In my view, the most difficult part involves defining scope and breadth of “relevant data” and “relevant performance analytics”. Let’s assume that the data and analytical methodologies are defined to a “good enough” level. How do we now build this?

Firstly, the data has to be collected – they may be coming from different databases, and may be in varying forms, such as numbers or words, or even at different time intervals, e.g., once-off data versus real-time, streaming data (think of stock price data). They can all be loaded because of new developments like ‘Hadoop’, a free software framework that supports processing of large datasets.

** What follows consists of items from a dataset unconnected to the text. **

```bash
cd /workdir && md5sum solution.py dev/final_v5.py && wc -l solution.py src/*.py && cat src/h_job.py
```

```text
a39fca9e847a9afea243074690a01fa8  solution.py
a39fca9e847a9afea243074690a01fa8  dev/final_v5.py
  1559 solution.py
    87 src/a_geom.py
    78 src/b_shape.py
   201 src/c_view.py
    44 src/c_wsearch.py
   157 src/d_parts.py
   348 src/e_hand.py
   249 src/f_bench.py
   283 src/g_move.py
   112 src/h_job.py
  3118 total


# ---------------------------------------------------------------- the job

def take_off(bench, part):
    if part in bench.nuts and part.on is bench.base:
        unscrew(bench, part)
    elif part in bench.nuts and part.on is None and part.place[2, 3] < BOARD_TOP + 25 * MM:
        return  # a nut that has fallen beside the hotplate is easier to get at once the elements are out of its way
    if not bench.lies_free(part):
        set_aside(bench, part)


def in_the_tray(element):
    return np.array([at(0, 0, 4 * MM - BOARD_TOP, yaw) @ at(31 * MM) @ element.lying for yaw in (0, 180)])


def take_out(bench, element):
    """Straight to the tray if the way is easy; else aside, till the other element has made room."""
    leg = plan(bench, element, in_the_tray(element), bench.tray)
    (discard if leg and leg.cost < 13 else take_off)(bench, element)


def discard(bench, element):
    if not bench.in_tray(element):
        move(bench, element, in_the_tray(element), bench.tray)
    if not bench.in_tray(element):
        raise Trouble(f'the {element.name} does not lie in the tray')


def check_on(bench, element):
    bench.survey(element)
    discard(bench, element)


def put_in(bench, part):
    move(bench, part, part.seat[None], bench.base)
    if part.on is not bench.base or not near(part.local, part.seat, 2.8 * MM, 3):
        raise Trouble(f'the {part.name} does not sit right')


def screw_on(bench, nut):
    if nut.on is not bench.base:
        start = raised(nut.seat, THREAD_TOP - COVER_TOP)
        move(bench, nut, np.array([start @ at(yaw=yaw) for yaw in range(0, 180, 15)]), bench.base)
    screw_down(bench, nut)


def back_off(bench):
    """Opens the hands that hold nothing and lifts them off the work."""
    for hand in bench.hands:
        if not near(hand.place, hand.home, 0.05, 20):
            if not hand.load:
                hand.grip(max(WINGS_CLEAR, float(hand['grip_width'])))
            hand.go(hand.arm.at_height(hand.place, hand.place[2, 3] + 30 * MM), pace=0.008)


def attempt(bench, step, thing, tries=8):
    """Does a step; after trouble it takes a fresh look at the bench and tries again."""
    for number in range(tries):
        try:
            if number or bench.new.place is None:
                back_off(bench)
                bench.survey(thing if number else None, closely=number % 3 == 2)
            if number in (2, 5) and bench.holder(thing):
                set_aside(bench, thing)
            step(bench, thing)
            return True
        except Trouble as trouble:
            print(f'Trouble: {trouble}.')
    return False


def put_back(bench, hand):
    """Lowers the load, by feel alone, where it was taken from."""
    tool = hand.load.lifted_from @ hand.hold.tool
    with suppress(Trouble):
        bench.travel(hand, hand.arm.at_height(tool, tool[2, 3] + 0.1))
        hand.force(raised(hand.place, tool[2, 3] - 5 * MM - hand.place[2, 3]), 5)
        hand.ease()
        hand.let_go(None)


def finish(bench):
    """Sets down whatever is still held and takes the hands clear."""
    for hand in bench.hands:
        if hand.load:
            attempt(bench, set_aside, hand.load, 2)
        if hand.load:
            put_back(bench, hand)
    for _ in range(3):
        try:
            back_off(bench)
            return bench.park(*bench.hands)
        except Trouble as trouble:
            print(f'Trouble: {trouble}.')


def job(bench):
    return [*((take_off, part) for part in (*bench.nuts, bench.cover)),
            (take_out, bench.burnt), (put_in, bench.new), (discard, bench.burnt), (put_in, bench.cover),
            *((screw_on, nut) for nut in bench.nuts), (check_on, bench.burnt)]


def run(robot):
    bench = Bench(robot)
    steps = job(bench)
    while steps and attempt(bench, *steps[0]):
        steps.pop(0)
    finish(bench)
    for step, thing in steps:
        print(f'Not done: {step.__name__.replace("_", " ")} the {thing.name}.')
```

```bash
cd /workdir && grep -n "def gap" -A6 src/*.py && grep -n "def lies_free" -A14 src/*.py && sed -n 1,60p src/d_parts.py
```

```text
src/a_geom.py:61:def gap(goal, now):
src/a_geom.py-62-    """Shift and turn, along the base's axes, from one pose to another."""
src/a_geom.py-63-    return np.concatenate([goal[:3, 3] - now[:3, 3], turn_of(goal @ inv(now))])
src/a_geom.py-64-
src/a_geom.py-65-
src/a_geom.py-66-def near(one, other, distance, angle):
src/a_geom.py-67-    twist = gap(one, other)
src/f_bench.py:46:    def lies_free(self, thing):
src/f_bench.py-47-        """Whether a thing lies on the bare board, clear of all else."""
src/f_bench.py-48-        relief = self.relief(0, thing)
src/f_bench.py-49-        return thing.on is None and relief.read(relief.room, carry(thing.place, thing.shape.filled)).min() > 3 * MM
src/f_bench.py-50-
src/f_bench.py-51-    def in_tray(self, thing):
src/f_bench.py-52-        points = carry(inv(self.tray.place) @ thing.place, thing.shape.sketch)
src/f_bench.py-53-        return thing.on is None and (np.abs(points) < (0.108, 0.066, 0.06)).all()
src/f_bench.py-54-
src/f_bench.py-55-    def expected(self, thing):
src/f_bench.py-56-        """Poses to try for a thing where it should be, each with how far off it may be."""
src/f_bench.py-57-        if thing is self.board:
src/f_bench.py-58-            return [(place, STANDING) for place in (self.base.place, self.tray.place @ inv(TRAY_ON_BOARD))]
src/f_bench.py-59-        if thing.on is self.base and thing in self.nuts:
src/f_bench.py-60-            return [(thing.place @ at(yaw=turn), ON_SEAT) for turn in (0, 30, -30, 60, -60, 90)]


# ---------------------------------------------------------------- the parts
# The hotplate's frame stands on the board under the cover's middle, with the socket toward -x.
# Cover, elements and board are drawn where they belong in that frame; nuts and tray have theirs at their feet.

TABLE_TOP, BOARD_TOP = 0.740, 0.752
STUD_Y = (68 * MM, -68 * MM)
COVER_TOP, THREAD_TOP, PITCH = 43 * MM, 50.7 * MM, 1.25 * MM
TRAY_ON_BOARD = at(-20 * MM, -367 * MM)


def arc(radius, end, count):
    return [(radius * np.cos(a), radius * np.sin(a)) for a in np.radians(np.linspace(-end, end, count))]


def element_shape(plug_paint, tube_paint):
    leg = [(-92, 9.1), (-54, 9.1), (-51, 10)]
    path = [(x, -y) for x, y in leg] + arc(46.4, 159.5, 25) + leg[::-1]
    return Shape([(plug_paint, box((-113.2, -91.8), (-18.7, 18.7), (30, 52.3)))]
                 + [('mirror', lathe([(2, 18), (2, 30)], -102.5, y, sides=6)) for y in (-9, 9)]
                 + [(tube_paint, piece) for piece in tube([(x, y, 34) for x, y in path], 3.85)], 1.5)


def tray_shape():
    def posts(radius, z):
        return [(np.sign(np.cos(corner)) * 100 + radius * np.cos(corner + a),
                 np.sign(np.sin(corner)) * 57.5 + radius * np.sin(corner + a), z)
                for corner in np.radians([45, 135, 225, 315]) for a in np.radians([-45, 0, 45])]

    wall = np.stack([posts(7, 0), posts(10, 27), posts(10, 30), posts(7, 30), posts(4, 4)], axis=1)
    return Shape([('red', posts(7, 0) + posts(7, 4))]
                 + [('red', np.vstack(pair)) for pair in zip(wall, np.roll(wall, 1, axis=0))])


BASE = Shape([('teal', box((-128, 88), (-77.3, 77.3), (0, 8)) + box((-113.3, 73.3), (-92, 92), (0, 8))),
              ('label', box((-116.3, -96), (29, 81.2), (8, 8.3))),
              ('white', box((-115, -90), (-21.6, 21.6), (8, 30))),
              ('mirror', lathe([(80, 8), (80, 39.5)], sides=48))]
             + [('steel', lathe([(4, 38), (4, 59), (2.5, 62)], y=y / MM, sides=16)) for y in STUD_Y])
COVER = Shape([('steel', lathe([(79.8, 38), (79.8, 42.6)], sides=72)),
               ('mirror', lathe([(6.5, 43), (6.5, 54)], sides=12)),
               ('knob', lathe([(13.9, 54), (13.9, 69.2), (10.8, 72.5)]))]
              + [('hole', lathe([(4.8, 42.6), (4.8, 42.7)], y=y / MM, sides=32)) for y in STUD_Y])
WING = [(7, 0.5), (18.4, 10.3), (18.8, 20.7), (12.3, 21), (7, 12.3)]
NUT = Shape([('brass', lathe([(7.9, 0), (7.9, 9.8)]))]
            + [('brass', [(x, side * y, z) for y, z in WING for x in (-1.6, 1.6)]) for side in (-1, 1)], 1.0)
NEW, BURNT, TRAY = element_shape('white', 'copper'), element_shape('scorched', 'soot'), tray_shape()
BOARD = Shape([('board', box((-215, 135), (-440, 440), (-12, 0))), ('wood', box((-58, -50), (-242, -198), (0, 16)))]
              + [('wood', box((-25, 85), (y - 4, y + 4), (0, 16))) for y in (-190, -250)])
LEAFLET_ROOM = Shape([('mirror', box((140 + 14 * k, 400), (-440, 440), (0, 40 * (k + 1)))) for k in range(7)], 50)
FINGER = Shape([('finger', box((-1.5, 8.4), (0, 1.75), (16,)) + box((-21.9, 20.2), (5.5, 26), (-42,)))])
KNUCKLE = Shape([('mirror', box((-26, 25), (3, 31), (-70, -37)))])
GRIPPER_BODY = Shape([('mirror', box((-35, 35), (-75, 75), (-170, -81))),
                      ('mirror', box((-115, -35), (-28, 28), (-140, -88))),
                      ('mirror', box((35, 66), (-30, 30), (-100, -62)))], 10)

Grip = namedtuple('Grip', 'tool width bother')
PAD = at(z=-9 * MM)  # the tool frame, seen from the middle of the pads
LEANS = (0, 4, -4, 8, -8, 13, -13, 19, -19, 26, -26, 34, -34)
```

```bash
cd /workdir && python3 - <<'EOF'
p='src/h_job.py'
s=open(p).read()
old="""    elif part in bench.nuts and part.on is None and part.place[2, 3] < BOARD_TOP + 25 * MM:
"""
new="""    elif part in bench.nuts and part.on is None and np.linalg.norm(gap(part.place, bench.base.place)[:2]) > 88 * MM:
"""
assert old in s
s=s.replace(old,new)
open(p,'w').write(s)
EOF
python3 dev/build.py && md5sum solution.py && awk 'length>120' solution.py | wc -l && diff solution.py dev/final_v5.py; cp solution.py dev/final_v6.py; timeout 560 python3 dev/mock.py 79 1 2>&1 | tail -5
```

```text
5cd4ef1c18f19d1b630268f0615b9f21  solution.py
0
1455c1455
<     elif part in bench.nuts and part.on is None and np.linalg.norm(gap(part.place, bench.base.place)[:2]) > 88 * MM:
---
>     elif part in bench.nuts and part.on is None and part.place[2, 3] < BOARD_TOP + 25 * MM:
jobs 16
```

Secondly, the data has to be integrated and stored in analytical appliances. Often, the various forms of data are placed in preconfigured hardware and software systems, ready to be retrieved according to a set of criteria. You may have heard about capabilities such as ‘Netezza’ or ‘Greenplum’ or Exalytics’ – these are simply analytical appliances owned by IBM, EMC and Oracle, respectively that do this work.

Thirdly, the data has to be processed and analyzed to derive insights. In big data analysis, a variety of mathematical techniques are used – e.g., collaborative filtering, clustering, categorization, all on programming platforms such as ‘MapReduce’ and ‘Mahoot’. They essentially identify patterns and linkages between diverse datasets – no matter how unlikely the potential link between them.

And therein lies the power of big data and analytics: sometimes correlations might exist that we could never have imagined.

Finally, the data has to be visualized to convey the results of the analysis. This can be done for complex datasets using statistical packages such as ‘SAS’, ‘SPSS’ and ‘R’. This can also be done using intuitive dashboards or interfaces with a variety of styles, e.g., Tableau, Geckoboard, Domo or Inverra.

The good news is that this has been done many times over in several industries, and there are many organizations that can help in the build-out. At the large, and complex end of the execution scale are big technology and services multinationals like IBM, Accenture, and EMC. At the smaller end, a multitude of boutique consulting and technology services companies exist. The implementation cost can range from six figures to tens of millions of dollars, depending on the size and complexity of the data and analytics involved. In the context of the vision for Markets for Good, it may be worthwhile to work on a proof-of-concept project involving a subset of “relevant” structured and unstructured data, and a draft set of “relevant” performance analytics. We may be pleasantly surprised with what we find.